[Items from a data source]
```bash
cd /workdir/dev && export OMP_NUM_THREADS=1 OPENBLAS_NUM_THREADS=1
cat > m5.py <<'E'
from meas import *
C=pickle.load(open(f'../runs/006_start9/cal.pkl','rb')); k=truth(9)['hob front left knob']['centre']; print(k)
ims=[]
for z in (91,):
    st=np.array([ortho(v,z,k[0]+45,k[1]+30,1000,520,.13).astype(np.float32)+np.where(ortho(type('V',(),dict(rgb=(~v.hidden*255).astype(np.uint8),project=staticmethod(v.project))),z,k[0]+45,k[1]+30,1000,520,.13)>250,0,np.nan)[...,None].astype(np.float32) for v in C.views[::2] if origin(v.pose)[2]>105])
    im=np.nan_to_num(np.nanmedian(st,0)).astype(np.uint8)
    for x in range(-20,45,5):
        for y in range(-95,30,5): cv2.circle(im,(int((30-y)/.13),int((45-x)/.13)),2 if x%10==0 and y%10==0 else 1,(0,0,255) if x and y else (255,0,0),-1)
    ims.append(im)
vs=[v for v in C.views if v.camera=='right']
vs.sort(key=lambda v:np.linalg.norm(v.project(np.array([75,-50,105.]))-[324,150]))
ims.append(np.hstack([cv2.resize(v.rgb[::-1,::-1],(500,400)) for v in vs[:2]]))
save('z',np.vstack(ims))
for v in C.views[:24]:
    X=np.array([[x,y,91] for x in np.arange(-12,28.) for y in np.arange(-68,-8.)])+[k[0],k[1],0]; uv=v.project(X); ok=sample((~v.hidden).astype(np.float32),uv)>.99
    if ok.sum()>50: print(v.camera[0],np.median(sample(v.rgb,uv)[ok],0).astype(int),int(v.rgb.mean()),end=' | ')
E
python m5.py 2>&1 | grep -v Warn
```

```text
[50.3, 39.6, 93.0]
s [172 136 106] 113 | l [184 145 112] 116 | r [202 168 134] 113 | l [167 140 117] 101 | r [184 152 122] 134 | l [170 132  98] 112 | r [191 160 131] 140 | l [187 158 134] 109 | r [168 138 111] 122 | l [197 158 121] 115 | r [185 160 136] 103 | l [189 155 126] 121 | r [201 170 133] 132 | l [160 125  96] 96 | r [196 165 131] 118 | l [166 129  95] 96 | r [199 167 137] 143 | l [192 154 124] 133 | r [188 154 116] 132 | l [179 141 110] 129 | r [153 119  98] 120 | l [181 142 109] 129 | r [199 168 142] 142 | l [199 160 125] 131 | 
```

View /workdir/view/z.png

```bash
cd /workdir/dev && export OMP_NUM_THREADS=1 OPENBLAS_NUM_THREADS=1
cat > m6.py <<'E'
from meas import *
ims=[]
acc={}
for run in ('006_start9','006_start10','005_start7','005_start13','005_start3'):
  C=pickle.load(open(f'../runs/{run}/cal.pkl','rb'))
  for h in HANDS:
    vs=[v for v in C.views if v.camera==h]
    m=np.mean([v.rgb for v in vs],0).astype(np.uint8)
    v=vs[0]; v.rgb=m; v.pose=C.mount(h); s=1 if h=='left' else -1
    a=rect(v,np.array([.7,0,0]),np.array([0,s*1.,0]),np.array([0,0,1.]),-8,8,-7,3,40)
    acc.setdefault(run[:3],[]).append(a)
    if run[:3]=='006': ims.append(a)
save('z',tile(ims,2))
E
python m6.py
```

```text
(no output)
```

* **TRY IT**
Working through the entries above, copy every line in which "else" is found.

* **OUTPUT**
        for y in range(-95,30,5): cv2.circle(im,(int((30-y)/.13),int((45-x)/.13)),2 if x%10==0 and y%10==0 else 1,(0,0,255) if x and y else (255,0,0),-1)
    v=vs[0]; v.rgb=m; v.pose=C.mount(h); s=1 if h=='left' else -1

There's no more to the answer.